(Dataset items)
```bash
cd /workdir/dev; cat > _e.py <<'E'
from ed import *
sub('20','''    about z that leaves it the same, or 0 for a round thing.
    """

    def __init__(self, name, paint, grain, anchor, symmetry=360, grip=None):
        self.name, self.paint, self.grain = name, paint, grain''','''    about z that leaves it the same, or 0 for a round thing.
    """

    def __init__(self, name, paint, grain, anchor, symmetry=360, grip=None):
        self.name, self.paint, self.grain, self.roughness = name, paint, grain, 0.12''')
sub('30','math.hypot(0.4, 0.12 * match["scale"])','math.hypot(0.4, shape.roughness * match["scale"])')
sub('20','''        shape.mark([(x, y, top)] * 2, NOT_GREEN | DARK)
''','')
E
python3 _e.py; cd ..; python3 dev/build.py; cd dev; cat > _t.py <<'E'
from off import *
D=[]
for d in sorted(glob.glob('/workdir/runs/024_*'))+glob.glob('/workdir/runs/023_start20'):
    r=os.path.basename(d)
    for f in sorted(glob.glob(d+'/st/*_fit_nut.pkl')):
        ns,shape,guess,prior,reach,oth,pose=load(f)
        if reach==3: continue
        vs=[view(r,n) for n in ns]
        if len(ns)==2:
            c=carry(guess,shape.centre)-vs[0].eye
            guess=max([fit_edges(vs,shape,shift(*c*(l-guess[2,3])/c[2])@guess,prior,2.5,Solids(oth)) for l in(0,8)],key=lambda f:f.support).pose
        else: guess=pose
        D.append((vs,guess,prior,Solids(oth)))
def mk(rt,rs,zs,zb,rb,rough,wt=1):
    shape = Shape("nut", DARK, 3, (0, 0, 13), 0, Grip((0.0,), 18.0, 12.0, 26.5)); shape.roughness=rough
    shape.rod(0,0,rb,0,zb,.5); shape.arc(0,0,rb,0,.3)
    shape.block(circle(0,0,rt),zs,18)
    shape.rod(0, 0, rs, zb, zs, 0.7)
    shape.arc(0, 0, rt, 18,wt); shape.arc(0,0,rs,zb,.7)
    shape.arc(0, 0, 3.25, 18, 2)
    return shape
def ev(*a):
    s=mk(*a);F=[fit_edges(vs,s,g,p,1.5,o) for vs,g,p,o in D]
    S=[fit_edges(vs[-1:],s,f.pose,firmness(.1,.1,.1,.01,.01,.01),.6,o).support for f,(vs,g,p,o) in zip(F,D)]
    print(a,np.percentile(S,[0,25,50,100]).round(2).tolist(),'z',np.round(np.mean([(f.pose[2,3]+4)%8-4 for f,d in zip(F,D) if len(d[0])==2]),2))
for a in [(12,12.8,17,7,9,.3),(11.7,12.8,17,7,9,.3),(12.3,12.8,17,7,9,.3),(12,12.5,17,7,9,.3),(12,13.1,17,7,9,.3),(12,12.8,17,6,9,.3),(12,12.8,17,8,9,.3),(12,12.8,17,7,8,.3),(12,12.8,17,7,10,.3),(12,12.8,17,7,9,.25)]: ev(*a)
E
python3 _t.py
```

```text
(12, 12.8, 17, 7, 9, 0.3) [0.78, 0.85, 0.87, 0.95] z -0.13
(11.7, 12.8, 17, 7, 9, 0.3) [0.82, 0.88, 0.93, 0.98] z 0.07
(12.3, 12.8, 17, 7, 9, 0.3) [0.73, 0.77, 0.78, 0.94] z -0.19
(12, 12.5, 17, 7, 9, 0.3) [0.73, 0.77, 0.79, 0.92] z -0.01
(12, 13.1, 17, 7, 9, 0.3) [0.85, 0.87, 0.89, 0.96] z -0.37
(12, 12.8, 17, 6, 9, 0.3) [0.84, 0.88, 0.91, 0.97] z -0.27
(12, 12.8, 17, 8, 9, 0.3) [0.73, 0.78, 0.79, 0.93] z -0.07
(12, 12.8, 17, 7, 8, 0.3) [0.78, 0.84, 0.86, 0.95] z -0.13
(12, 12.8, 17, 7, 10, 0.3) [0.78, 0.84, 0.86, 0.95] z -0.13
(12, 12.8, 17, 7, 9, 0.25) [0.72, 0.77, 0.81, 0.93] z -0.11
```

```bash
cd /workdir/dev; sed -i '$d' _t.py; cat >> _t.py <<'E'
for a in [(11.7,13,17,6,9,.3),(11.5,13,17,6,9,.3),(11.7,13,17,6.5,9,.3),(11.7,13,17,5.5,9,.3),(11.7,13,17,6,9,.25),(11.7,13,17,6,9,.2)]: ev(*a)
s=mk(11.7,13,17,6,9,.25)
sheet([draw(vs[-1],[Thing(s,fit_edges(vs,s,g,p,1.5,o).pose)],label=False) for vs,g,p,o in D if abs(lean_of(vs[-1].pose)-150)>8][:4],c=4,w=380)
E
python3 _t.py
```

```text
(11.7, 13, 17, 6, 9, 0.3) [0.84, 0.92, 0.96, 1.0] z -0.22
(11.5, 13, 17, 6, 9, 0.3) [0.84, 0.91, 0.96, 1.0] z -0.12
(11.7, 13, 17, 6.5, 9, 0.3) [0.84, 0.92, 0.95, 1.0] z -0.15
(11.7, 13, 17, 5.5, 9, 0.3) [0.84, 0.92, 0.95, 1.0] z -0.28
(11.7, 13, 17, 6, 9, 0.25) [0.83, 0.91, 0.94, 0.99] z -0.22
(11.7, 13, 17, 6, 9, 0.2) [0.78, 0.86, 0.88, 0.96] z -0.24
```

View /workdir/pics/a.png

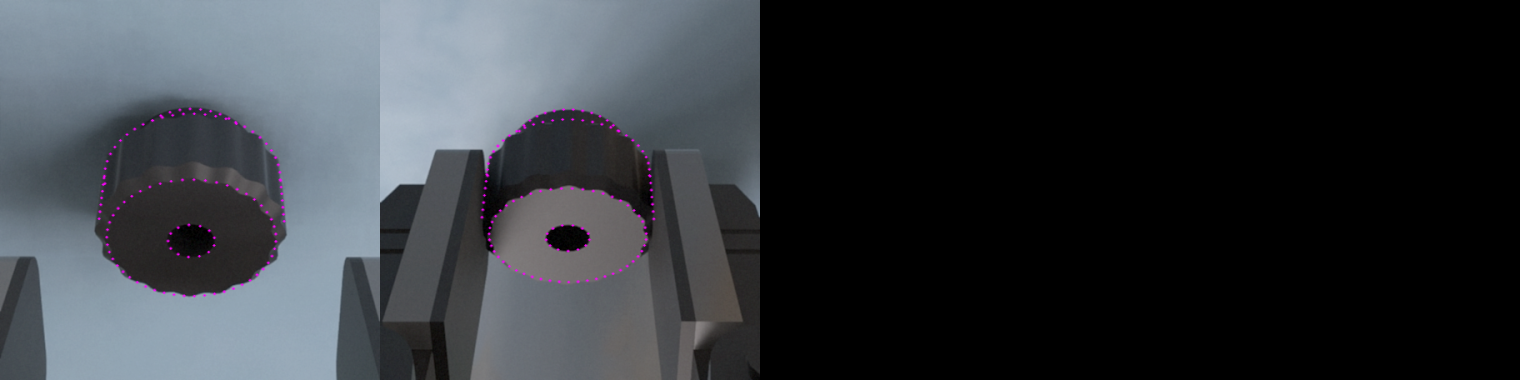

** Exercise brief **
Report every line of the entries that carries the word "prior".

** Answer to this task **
        ns,shape,guess,prior,reach,oth,pose=load(f)
            guess=max([fit_edges(vs,shape,shift(*c*(l-guess[2,3])/c[2])@guess,prior,2.5,Solids(oth)) for l in(0,8)],key=lambda f:f.support).pose
        D.append((vs,guess,prior,Solids(oth)))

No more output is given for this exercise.